Since then, Congress has passed two laws that contain explicit provisions protecting children’s health. One of them, the Food Quality Protection Act of 1996, directed the E.P.A. to impose a child-protective safety benchmark in setting standards for pesticides used on food crops, a requirement that has reduced pesticide applications and led to the banning of several highly toxic chemicals.
The safeguards for children’s health embedded in these laws are much needed in the United States today. Air pollution remains a problem and will worsen if the Trump administration succeeds in increasing coal combustion and relaxing vehicle emission standards. More than 80,000 chemicals are being used in food packaging, clothing, building materials, furniture, carpets, cleaning products, cosmetics, toys and baby bottles. They are also widespread in the environment. Among children aged 1 to 5, for instance, some 500,000 are estimated to have elevated levels of lead in their blood.
Exposure to chemicals is linked to a wide array of pediatric diseases. Lead and mercury can cause brain damage with loss of intelligence. Polychlorinated biphenyls, or PCBs, are linked to reductions in children’s intelligence and alterations in behavior. Baby boys exposed in the womb to phthalates, a chemical used in plastics, are at risk of birth defects in their reproductive organs and behavioral abnormalities. Prenatal exposure to brominated flame retardants, used in electronics and furniture, is linked to I.Q. reduction and shortening of attention span.
Prenatal exposure to the insecticide chlorpyrifos is associated with reduced head circumference at birth, developmental delays and cognitive impairments. The regulatory story of this chemical is particularly instructive about the E.P.A. under President Trump. Last year, Scott Pruitt, the agency’s administrator at the time, declined to remove chlorpyrifos from the market despite the recommendation of the agency’s own scientists, based on health studies that suggested it was harming children. In August, a federal appeals court ordered the agency to ban the chemical.
To shield children from these hazards, the E.P.A. formed the Office of Children’s Health Protection in 1997, a year after passage of the Food Quality Protection Act. For more than two decades this office has played an outsize role in safeguarding children’s health. It has worked with teachers and school boards to improve air quality in schools. It helped push the E.P.A. to strengthen risk assessments for carcinogens. It educates pediatricians, obstetricians and parents about how to reduce infants’ chemical exposure.
It has also insisted that the E.P.A.’s plan for enforcing the 2016 Lautenberg Chemical Safety Act protect children’s health. That law requires, among its other mandates, a risk-based review of all chemicals in commerce. In recent months, the office has played a critical role in trying to protect children from atmospheric mercury emissions from coal-fired power plants as the Trump administration reconsiders an Obama-era rule regulating those discharges.

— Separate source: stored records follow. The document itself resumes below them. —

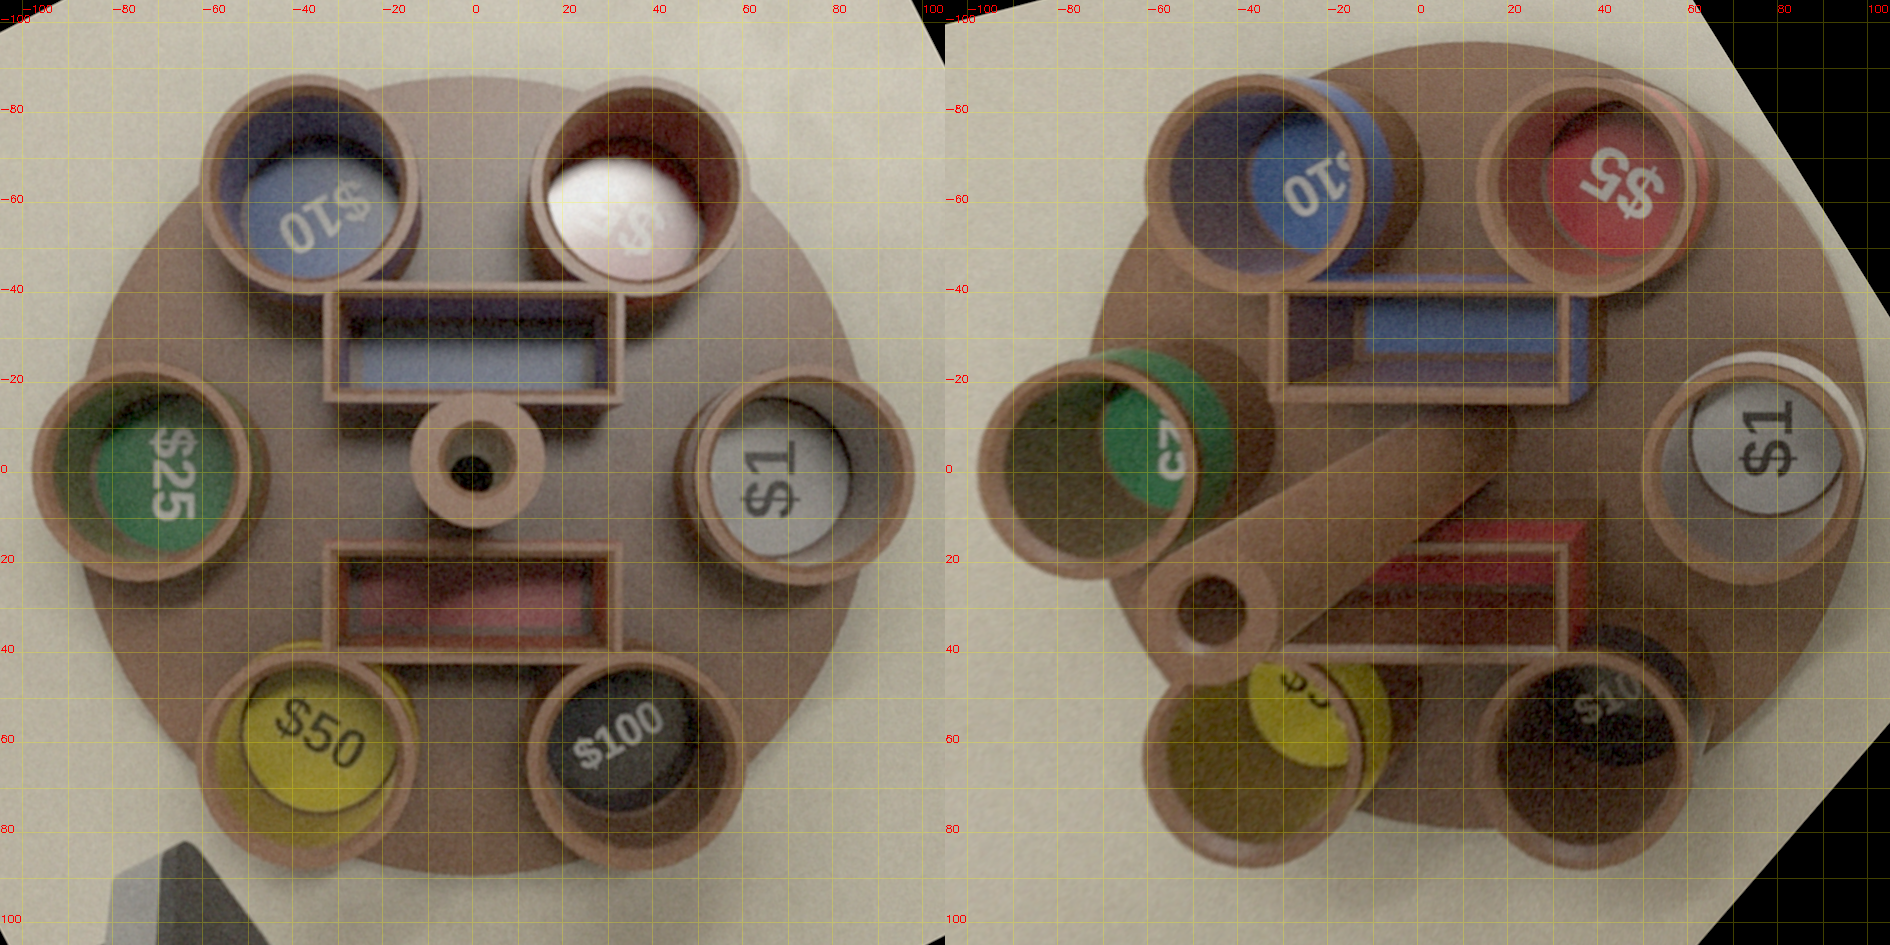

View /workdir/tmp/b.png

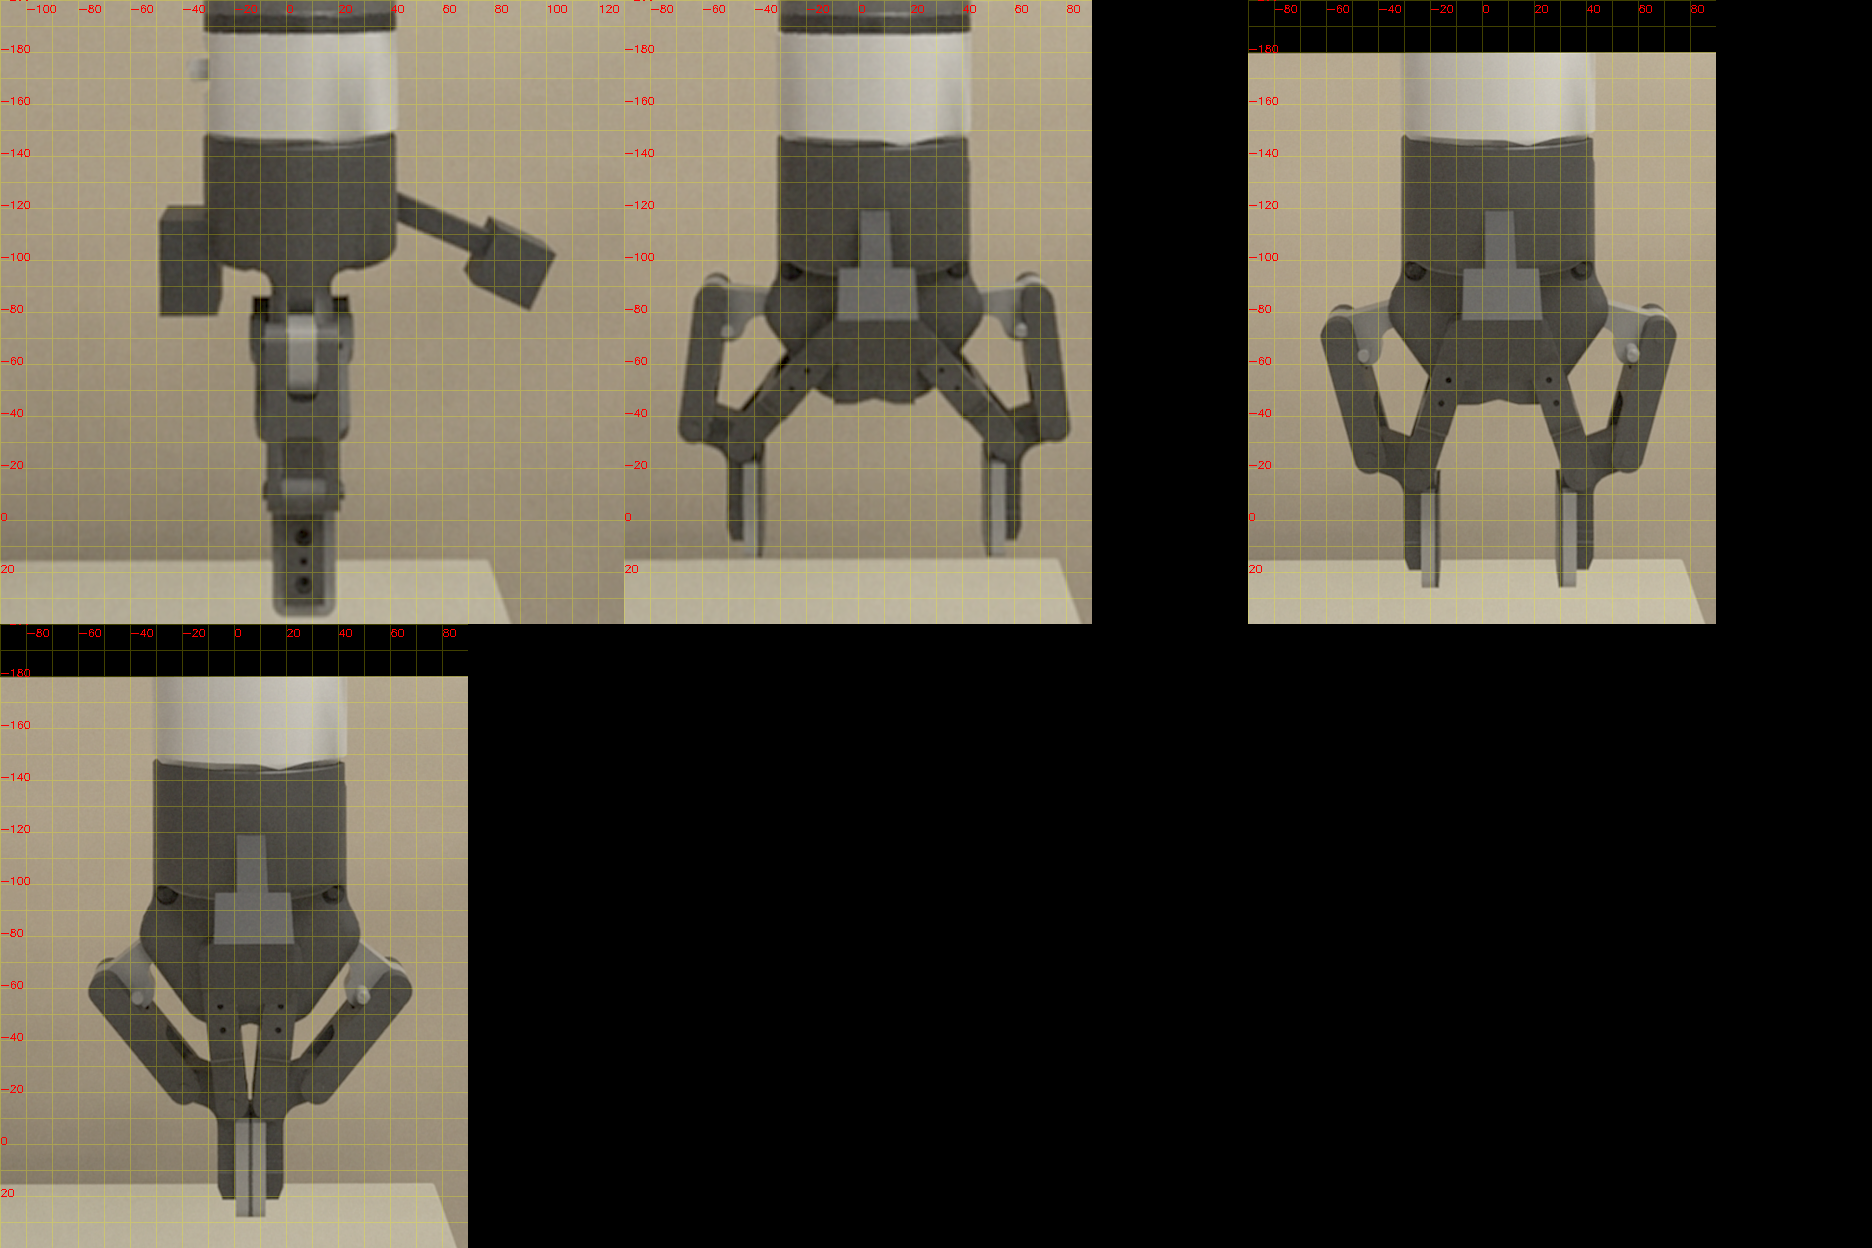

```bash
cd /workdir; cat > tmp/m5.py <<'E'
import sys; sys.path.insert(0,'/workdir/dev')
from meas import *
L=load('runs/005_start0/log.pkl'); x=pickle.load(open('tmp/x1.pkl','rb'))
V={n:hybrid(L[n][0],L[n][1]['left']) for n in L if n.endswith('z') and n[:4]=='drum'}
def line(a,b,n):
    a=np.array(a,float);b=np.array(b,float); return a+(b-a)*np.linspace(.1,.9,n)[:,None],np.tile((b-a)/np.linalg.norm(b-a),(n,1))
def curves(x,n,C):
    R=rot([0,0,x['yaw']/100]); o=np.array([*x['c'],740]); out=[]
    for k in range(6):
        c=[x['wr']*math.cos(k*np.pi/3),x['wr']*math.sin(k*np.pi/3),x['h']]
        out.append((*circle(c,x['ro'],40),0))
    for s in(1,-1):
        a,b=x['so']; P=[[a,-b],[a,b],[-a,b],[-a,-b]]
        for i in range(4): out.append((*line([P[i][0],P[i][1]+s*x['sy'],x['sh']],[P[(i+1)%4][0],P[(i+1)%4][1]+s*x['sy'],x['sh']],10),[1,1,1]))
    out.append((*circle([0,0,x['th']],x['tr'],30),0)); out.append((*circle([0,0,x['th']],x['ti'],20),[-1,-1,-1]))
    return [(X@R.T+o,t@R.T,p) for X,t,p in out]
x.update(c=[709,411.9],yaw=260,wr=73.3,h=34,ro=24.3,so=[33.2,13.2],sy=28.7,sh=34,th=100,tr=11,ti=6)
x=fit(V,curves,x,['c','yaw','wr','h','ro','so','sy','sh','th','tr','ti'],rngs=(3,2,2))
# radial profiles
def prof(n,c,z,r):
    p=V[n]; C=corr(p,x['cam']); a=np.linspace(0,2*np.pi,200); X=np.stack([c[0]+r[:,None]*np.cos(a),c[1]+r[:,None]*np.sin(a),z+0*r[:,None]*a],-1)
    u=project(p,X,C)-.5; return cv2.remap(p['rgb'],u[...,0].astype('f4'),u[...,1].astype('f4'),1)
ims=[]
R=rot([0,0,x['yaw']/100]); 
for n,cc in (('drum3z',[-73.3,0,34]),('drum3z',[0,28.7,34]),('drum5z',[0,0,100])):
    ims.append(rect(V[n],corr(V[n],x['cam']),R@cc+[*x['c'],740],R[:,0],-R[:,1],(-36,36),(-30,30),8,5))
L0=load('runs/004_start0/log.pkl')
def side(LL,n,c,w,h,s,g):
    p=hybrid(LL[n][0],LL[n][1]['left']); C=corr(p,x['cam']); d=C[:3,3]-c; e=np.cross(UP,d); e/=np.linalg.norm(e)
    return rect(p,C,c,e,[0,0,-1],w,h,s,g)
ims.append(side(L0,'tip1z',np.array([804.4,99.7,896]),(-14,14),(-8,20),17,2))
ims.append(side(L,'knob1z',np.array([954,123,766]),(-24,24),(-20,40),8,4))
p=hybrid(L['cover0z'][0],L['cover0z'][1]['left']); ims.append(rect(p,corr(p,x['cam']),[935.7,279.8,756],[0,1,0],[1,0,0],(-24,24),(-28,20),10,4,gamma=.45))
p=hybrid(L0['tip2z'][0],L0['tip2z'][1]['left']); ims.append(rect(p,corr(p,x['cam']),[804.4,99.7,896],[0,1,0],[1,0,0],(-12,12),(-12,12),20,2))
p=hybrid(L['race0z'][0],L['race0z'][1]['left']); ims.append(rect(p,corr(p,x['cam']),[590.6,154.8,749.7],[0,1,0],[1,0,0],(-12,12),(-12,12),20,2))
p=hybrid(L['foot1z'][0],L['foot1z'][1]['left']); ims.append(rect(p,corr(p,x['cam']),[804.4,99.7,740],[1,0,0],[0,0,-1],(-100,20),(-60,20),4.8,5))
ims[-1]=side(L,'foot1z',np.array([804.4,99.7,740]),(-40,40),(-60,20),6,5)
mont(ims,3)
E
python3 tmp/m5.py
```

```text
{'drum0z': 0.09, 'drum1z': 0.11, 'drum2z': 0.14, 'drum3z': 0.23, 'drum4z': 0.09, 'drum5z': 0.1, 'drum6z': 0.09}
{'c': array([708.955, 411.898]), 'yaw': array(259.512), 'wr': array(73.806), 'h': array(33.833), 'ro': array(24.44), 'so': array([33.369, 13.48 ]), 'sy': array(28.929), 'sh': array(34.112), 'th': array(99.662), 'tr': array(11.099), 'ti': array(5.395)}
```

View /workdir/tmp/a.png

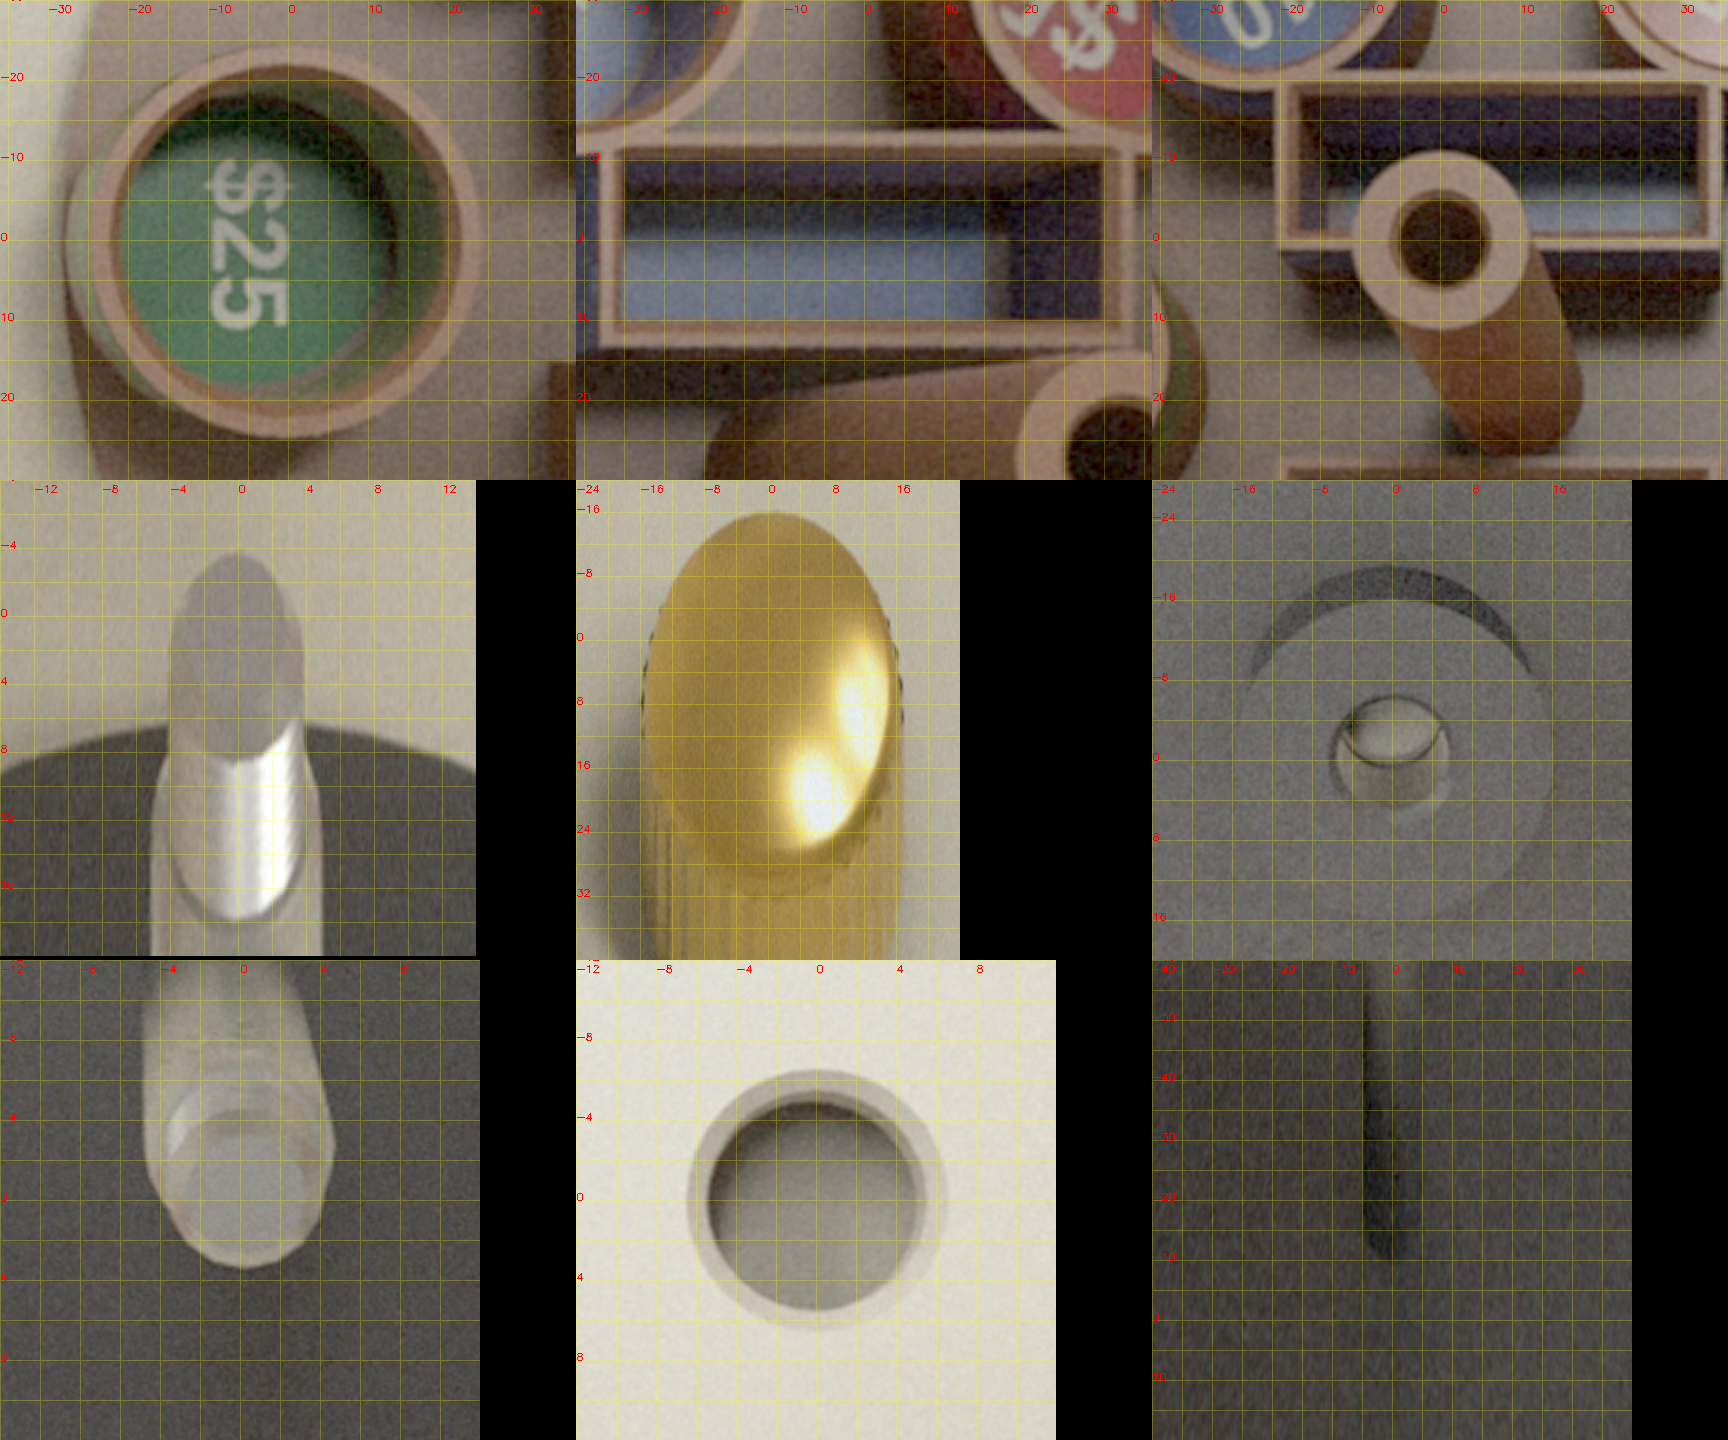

The Office of Children’s Health Protection plays a vital role in safeguarding America’s children — born and unborn — against toxic environmental hazards. It is a small but highly effective program that protects the health of all Americans by protecting the most vulnerable among us. Dismantling it could do irreparable harm.
Philip J. Landrigan is the director of the Global Public Health Initiative at Boston College. Lynn R. Goldman is the dean of the Milken Institute School of Public Health at George Washington University and a former assistant administrator at the E.P.A. for toxic substances.
Dr. Landrigan and Dr. Goldman are physicians long involved in public health policy.